Павел помнил еще Куприяна Куприянова, сына Аркадия Андреевича, который был чуть старшего его самого, годика на два. Так тот, когда отца потащили со двора связанным и битым уже до крови, вцепился в ремень к командиру, что командовал бойцами, да повис на нем так, что у того даже ремень с треском лопнул. Куприяна приложили ногайкой, которые раньше только у казаков были, и добавили сапогом по ребрам раза два. Отца, говорят, расстреляли в Тамбове, немедленно после трибунала, в тот же день, а всех Куприяновых собрали в кучу и отвезли на станцию Прудова Головня. А там в кукушечку и почухали они себе не то в сибирские топи, не то вообще на крайний север, к белым медведям. Их тогда многих из Лыкино в ту кукушечку набили, с детьми, с бабами, со стариками. Брошенные вещи потом приходили собирать на станцию и куликовцы, и волынцы, и даже некоторые лыкинцы, кто совсем уж без совести. Не влезли вещи в два тесных вагона, вот и погрузили в них только людей. Куда повезли, зачем, никто не говорил. И суда-то не было.

Вот с тех пор и стояли заколоченные, прогнившие, поросшие живучим сорняком дома сосланных и расстрелянных. Население умолкло, посуровело.
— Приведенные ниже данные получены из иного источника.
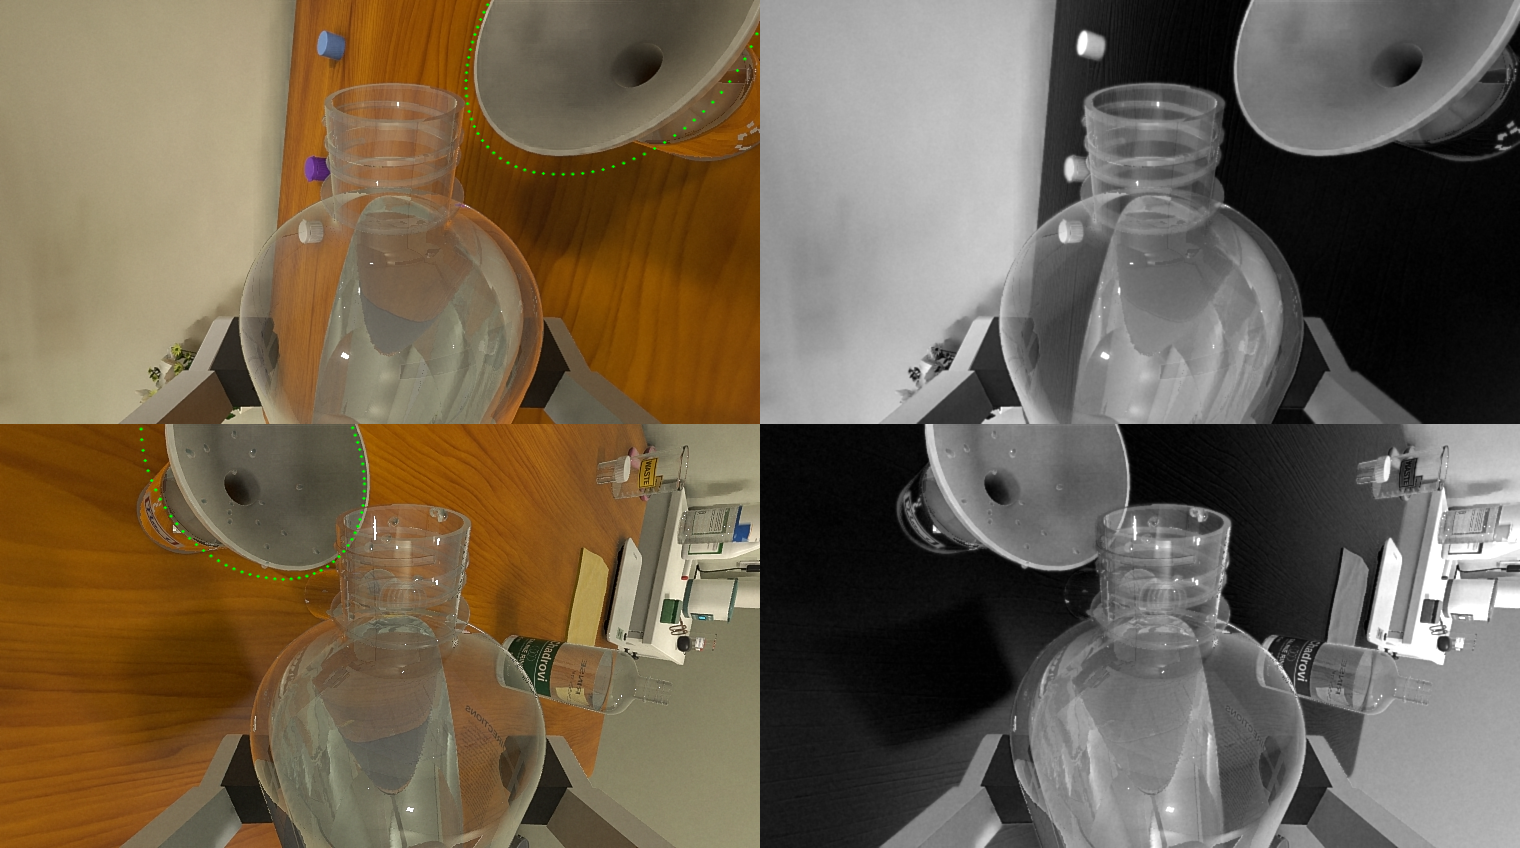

Дети почти не рождались, потому что мужчин не осталось – кто в Красной Армии служит, кто сидит где-то в лагерях, кто в город сбежал от тяжких воспоминаний, а кто и спился до полного посинения.

Правда, попадались еще те, кому казалось, что советская власть поступает верно, потому что до нее тут были богачи, но было и нищее батрачество. Не все когда-то, после барского отпуска в шестидесятых годах девятнадцатого столетия, сумели завести крепкое хозяйство, обогатиться, зажить с расчетом на многие поколения вперед. Тысячи людей так и батрачили на сотню сильных и предприимчивых. И вот, что было обидно – барщина была когда-то освящена богом и царем, и как бы ни была тяжела, все же она с их крестьянской кровью давно сжилась, а эти, новые баре, из своих, из голытьбы, кем освящались? Какой такой справедливостью? И не то, что удачливые или умелые они были, а просто наглые и жестокие. Вот, рассуждали многие, советская власть и внесла свой почин, все по полочкам разложила: нет, мол, богатых или бедных, а есть труженики и гниды, они же – кулаки, за тружеников можно постоять, а гнид – так сразу к ногтю. Однако и тут что-то случилось, что-то сразу пошло не так. Перемешались те и другие, и как будто уже новые баре пришли, да только назначенные властью, а не избранные. Эти баре уже никого не делили на тружеников и лодырей, а всех скопом считали врагами, которых нужно ободрать как липку, и все вывезти от земли в каменный город, а там уж точно одни пьяницы да лодыри живут. Из крестьян стали вдруг выбиваться уже не те, что раньше, не те, что имели везение или даже наглость, а те, кто искренне принимал новые лозунги и не собирался спросить за все обещания с новой власти о земле. Приехали учителя из города, милиционеры, чекисты и стали указывать, как жить, как все правильно понимать. Многие тут же забыли старые распри, и то, что одни батрачили на других, послушали своих горячих атаманов и собственных говорунов, да и восстали.

Дошли слухи, что и матросы поднялись в Кронштадте, и казаки на Дону вооружаются, сбиваются в стаи, и вообще народ не доволен красной властью, а Ленин с Троцким, так те немецкие шпионы, командуют у них одни латыши да поляки с евреями. А если русские, так из уголовников, из жиганов, что еще при царе на каторге сидели. Еще и революционные китайцы, дескать, пришли, а они самые жестокие, вот-вот до Тамбовщины доберутся, только через Урал перевалятся и тогда всем один конец будет – что ты батраком был, что кулаком, им без разницы это.

Однако же советская власть оказалась куда более жестокой, чем любые китайцы или революционные латышские стрелки сами-по-себе. Прискакал командир, говорят, из бывших, из дворян, Тухачевским его звали, а с ним регулярные войска, и стали они направо и налево рубить головы, из орудий стрелять и даже немецким газом, как те же германцы в Первую мировую, душить восставших прямо в их домах, в тамбовских деревнях. Если восставшая деревня в ложбинке, так газ туда сам падал и всех разом убивал. А если деревня на горе стоит, то это чудный ориентир для артиллерии. Если на плоскогорье, то тут и конница справится, одними шашками да пулеметами. Оставшихся похватали и повезли кого куда – одних под трибунал отдали, вроде, как военных преступников, а других увезли в такие дальние дали, что ни туда, ни оттуда голоса не доходят.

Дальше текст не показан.